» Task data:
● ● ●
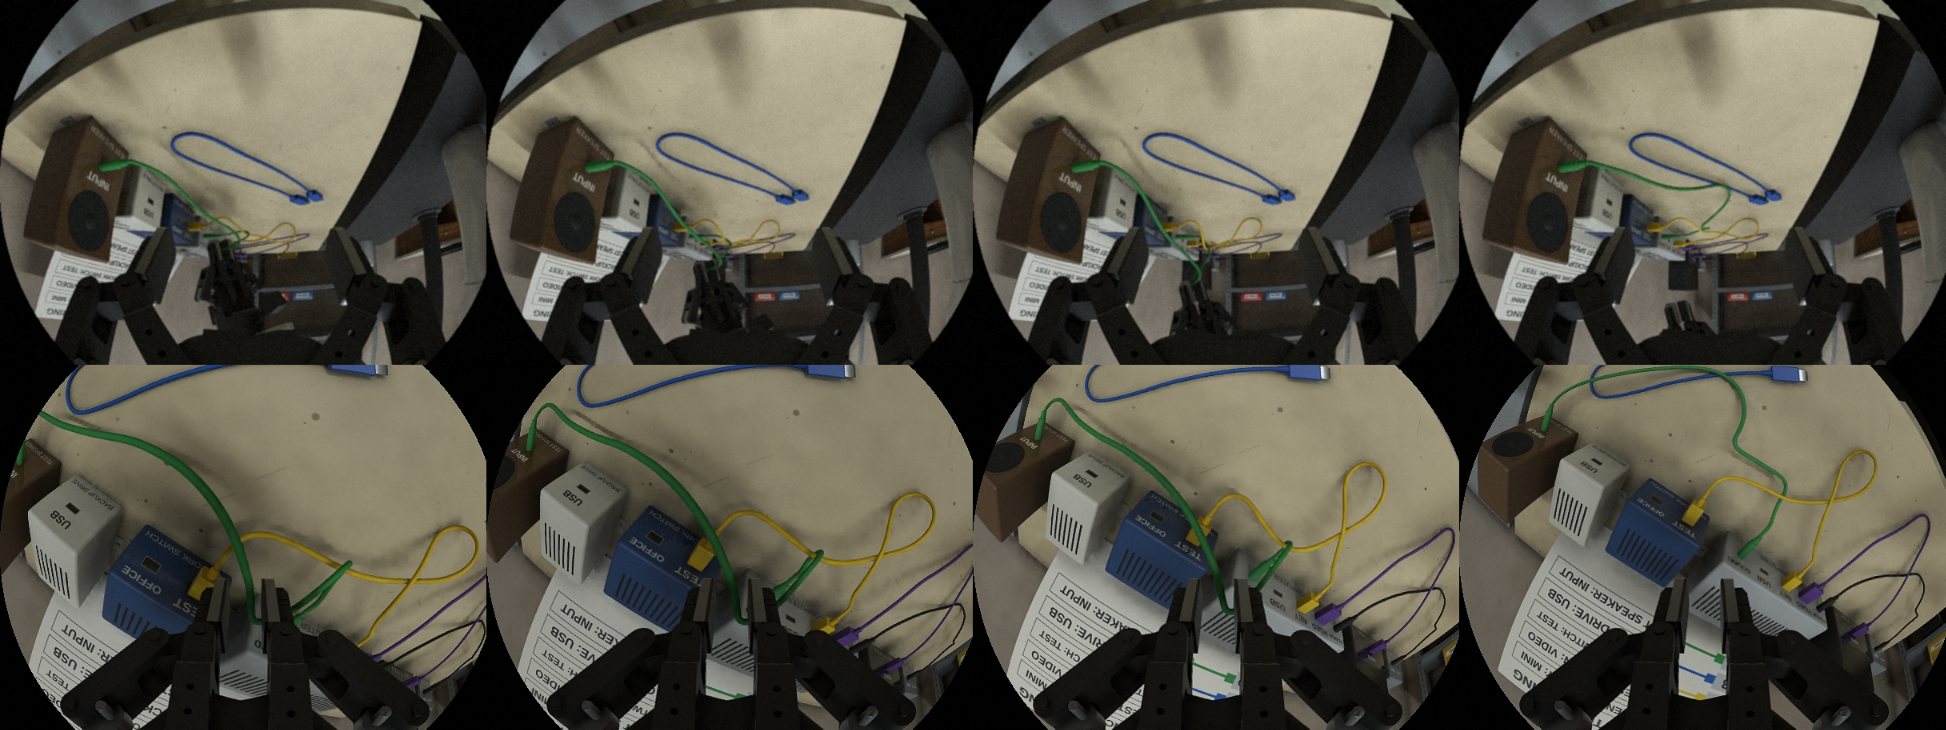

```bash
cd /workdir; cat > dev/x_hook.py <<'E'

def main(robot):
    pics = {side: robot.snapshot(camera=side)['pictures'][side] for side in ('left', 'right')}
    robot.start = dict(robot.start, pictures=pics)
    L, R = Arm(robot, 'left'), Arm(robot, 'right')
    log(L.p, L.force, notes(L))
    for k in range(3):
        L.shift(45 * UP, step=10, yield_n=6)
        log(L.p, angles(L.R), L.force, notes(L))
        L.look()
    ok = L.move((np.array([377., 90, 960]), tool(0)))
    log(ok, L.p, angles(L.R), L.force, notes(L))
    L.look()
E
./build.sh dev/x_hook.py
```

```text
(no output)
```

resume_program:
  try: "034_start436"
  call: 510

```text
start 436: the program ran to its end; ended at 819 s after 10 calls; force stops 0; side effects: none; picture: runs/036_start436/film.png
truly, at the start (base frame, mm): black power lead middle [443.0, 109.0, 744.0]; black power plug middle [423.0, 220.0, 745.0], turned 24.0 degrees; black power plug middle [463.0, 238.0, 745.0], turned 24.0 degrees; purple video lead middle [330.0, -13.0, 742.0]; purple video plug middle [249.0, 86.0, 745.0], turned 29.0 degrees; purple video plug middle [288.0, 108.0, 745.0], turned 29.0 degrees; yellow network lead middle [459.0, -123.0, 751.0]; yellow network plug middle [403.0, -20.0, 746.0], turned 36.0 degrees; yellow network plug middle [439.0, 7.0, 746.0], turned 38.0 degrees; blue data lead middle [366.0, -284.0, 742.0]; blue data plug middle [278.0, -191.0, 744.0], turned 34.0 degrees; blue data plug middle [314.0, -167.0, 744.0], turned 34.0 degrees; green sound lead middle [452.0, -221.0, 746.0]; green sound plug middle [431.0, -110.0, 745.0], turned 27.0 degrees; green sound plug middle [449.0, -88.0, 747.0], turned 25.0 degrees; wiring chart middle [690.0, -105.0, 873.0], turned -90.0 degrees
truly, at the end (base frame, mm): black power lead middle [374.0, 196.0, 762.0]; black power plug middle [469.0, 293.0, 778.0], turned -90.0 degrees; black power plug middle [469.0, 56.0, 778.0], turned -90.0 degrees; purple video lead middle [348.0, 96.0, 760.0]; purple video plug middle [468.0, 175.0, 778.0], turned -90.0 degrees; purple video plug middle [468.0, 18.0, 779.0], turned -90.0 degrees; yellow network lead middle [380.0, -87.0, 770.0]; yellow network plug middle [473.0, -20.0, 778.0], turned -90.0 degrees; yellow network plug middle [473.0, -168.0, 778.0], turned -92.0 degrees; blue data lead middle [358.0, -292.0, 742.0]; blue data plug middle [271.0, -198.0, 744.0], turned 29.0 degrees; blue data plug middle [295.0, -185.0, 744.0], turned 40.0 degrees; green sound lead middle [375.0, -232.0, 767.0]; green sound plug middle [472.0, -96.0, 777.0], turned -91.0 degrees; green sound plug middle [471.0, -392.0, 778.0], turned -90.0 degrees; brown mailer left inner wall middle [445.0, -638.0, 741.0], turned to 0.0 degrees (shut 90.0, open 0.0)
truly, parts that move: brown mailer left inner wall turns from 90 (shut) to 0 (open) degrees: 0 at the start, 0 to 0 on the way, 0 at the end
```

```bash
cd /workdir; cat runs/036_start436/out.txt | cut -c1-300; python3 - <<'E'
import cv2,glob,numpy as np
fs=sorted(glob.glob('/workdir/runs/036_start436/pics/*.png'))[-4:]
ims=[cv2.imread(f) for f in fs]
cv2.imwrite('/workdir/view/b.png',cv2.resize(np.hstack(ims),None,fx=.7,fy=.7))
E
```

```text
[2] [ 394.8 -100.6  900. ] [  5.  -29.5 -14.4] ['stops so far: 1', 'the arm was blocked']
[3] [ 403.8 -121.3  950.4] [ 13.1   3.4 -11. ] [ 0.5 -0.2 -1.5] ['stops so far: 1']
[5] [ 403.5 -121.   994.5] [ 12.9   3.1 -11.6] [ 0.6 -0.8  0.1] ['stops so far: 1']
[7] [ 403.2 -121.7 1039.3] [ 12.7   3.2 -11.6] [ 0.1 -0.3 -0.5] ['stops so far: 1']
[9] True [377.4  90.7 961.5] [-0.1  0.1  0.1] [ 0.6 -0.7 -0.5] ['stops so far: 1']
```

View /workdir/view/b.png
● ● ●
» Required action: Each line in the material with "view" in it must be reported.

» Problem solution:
cv2.imwrite('/workdir/view/b.png',cv2.resize(np.hstack(ims),None,fx=.7,fy=.7))
View /workdir/view/b.png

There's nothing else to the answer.